Na segunda-feira (30), a imprensa noticiou uma consequência fatal: o Congresso foi informado de que um cubano-americano de 75 anos, que chegou ao país em 1966, morreu sob custódia do ICE. Questionado sobre o caso, o “czar fronteiriço” Tom Homan afirmou que não estava ciente da morte e acrescentou: “Pessoas morrem sob custódia do ICE, morrem em cadeias e prisões estaduais”.

O espetáculo anti-imigratório televisionado ou filmado, com prisões violentas realizadas por agentes mascarados e não identificados, gerou entre as comunidades migrantes o clima de medo mais amplo já registrado nos últimos 75 anos nos Estados Unidos.

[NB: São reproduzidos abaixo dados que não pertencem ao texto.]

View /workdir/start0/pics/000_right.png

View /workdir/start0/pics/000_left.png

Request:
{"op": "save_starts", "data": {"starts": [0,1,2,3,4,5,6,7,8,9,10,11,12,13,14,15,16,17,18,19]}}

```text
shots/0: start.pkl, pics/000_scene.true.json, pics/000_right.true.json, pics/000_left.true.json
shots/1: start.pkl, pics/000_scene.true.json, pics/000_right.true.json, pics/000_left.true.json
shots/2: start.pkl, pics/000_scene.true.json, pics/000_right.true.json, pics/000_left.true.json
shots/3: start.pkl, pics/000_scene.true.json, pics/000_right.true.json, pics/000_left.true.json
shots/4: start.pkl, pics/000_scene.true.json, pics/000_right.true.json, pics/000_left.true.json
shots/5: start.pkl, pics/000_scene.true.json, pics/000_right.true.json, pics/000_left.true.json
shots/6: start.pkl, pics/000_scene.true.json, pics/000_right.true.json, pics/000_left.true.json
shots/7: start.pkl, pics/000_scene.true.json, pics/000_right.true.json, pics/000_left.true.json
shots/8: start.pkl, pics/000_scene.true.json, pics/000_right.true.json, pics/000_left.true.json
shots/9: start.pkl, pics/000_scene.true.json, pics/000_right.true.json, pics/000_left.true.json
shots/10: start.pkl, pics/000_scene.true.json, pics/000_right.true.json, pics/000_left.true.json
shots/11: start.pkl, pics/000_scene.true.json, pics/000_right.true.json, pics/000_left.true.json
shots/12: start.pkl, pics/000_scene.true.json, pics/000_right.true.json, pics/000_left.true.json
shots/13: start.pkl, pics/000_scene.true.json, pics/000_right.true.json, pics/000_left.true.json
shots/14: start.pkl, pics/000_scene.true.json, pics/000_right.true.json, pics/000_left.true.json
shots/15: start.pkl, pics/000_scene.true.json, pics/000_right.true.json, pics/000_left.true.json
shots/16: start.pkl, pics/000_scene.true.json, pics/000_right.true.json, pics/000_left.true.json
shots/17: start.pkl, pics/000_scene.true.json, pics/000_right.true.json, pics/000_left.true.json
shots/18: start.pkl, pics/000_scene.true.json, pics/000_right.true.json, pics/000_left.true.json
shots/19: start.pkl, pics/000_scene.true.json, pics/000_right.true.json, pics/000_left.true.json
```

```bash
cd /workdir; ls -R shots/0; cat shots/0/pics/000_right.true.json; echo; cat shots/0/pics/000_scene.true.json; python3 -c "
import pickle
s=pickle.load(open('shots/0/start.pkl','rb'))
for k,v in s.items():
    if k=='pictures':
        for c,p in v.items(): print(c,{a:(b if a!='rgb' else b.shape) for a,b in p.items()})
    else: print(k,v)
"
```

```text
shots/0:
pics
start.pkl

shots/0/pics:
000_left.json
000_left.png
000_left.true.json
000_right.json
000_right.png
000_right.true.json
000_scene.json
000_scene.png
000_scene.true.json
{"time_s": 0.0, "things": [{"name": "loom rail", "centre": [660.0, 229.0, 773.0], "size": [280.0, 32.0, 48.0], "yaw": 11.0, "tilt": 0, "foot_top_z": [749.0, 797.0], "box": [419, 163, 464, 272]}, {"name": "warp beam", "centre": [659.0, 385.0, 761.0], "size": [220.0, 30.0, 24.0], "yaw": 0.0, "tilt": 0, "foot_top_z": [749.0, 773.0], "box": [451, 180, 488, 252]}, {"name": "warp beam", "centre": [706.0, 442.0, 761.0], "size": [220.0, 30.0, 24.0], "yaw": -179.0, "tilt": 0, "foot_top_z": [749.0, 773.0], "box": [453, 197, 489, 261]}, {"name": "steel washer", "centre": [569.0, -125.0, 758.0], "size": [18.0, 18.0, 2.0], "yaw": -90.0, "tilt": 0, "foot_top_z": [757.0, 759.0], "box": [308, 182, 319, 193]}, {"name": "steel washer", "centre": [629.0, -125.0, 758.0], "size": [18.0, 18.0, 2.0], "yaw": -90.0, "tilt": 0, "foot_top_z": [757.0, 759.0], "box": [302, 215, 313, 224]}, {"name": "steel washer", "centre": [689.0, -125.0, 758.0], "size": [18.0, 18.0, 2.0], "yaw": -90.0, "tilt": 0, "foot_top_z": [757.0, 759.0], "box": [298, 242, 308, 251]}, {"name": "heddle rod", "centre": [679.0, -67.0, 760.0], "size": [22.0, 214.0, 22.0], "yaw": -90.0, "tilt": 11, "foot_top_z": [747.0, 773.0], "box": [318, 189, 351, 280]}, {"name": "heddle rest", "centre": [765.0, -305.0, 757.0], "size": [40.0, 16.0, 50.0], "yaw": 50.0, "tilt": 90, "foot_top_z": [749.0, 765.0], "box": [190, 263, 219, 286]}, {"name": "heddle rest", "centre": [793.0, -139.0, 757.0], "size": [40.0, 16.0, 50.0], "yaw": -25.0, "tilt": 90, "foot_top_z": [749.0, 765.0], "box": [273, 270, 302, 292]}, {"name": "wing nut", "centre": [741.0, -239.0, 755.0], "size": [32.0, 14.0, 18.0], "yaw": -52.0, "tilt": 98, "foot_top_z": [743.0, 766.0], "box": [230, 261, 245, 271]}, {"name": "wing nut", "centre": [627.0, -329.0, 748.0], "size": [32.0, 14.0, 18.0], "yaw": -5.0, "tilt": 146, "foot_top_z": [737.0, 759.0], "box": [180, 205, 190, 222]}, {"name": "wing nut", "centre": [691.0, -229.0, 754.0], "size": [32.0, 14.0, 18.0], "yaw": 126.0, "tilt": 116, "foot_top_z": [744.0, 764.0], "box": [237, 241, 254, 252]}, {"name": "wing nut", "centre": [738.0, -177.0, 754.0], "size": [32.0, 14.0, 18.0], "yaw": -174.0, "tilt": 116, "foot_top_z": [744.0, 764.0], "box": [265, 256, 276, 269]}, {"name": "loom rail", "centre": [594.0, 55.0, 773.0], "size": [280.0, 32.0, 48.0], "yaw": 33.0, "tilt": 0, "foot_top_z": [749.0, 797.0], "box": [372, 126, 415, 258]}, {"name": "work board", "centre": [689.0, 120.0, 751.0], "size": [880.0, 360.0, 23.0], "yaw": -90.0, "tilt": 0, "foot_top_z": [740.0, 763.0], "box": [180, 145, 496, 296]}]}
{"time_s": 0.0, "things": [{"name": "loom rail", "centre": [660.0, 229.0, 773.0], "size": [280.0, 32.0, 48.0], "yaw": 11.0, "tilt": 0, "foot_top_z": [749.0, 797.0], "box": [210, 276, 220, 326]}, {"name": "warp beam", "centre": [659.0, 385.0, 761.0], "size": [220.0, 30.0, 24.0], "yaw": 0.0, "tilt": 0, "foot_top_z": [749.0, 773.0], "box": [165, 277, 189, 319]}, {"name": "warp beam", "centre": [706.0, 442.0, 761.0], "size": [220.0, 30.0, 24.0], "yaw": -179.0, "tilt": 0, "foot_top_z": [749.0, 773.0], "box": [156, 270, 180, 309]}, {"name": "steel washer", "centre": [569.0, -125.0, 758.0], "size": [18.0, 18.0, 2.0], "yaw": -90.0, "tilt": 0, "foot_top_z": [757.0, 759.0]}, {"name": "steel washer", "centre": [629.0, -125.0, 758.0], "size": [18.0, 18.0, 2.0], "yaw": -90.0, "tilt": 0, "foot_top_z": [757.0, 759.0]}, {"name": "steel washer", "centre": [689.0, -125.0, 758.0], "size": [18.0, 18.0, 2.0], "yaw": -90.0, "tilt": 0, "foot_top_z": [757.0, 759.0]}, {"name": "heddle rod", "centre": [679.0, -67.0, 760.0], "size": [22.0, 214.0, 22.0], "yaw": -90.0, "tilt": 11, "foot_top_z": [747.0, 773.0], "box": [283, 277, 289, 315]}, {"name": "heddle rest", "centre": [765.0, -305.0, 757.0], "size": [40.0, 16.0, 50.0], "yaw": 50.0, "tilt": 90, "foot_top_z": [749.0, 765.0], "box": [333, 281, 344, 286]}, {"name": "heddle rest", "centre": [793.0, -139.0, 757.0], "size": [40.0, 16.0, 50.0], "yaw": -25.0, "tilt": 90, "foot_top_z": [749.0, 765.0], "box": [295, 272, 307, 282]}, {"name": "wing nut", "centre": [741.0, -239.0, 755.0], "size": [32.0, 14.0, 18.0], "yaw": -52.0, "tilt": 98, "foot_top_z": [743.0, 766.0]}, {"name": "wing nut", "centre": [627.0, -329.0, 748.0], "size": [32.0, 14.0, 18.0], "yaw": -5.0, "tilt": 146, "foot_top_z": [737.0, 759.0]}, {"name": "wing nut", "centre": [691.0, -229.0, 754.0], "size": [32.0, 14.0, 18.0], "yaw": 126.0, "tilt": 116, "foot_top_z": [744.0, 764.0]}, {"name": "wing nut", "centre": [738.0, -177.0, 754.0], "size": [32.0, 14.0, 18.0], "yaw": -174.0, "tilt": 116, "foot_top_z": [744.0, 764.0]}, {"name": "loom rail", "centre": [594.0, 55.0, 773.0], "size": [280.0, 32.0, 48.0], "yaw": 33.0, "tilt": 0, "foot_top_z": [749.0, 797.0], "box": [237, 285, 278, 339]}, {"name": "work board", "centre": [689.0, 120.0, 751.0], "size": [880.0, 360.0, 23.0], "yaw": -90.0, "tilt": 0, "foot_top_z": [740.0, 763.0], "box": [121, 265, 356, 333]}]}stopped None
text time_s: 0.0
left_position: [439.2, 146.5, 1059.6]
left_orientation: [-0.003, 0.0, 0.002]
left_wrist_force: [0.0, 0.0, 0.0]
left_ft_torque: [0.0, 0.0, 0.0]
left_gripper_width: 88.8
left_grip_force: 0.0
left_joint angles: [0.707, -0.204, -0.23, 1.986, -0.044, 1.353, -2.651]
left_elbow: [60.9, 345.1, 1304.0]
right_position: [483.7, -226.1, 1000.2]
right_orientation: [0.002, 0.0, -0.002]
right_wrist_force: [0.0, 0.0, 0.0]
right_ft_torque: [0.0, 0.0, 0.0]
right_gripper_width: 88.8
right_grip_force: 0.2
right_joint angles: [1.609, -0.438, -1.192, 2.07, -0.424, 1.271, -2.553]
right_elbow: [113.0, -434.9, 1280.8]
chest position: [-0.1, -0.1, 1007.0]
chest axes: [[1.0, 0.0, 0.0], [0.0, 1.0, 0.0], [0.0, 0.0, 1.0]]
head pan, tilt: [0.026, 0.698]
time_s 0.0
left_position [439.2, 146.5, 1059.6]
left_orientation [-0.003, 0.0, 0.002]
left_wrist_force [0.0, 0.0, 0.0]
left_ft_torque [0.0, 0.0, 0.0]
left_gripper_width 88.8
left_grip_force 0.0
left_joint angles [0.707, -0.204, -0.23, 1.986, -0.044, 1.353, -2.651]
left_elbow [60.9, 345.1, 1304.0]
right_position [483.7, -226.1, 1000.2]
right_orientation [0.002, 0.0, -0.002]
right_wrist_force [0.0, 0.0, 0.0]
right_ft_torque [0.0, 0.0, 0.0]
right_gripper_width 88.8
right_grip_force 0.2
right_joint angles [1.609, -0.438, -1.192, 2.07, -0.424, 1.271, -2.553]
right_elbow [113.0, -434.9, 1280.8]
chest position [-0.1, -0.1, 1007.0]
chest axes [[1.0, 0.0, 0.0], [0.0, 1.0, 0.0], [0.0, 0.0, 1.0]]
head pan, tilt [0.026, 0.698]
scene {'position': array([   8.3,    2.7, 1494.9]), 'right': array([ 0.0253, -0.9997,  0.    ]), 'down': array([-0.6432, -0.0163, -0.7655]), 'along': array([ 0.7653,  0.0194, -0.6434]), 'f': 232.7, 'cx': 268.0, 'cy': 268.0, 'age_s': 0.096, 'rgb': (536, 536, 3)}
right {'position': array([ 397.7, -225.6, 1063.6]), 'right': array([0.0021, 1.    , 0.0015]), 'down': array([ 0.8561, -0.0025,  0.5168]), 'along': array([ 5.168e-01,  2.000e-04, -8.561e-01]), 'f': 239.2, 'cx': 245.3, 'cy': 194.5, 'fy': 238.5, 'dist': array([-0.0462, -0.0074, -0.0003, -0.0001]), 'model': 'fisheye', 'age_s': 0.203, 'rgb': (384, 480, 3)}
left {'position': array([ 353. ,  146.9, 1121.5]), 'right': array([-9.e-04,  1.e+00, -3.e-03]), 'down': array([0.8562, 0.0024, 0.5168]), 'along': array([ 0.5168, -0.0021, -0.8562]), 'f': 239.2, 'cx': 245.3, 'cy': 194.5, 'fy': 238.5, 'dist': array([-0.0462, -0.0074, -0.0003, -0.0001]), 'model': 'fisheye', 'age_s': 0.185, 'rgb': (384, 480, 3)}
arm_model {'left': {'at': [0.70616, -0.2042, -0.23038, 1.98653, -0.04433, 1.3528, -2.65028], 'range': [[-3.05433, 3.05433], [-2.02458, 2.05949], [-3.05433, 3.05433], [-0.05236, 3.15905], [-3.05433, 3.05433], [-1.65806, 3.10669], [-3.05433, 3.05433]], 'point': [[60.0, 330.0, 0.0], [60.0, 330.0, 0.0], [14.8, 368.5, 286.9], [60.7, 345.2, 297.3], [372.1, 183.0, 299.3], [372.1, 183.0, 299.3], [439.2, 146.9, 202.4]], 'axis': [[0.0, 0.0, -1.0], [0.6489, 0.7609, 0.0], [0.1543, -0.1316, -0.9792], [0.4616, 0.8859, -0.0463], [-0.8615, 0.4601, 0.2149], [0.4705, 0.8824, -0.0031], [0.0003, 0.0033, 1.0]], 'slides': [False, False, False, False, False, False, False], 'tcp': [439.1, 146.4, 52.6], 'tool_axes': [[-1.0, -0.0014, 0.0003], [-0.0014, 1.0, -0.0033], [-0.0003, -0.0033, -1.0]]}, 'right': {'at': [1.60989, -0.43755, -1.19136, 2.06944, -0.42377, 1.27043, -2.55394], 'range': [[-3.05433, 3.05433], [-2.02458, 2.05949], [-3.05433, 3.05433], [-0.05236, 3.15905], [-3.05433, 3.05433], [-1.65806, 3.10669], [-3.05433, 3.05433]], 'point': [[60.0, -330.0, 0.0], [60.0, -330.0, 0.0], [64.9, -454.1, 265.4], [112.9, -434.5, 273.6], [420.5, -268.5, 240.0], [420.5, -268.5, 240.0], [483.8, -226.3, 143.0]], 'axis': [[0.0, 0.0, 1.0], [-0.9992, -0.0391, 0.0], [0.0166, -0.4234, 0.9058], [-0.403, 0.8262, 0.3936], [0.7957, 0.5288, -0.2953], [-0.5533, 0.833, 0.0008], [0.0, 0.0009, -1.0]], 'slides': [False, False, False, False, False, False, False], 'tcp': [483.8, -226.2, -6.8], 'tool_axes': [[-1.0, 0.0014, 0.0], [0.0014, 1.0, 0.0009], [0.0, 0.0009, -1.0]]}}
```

Esse, afirma Homan, é exatamente o objetivo.

Trump duplicará os fundos

Entre os planos de Trump para escalar dramaticamente a deportação de imigrantes indocumentados estão duplicar os fundos dedicados à deportação em massa, lançar novos ataques a decisões judiciais que bloqueiam ou atrasam essas ações e iniciar uma medida para negar coletivamente os pedidos de asilo de centenas de milhares de imigrantes nos EUA, o que pode resultar na sua deportação.

“Em nome de Deus”: para os EUA, levar guerra e desgraça para o mundo é sempre um ato divino

Há dúvidas se essas medidas terão êxito para alcançar a meta do presidente, mas está claro que a intenção é acelerar cada vez mais o esforço contra os imigrantes. No início do governo, as autoridades realizavam cerca de 600 detenções por dia, mas em junho esse número chegou a 1.200, informou a CBS News — ainda bem abaixo das 3 mil detenções diárias exigidas por Stephen Miller, subchefe de gabinete e arquiteto da estratégia anti-imigrante da Casa Branca.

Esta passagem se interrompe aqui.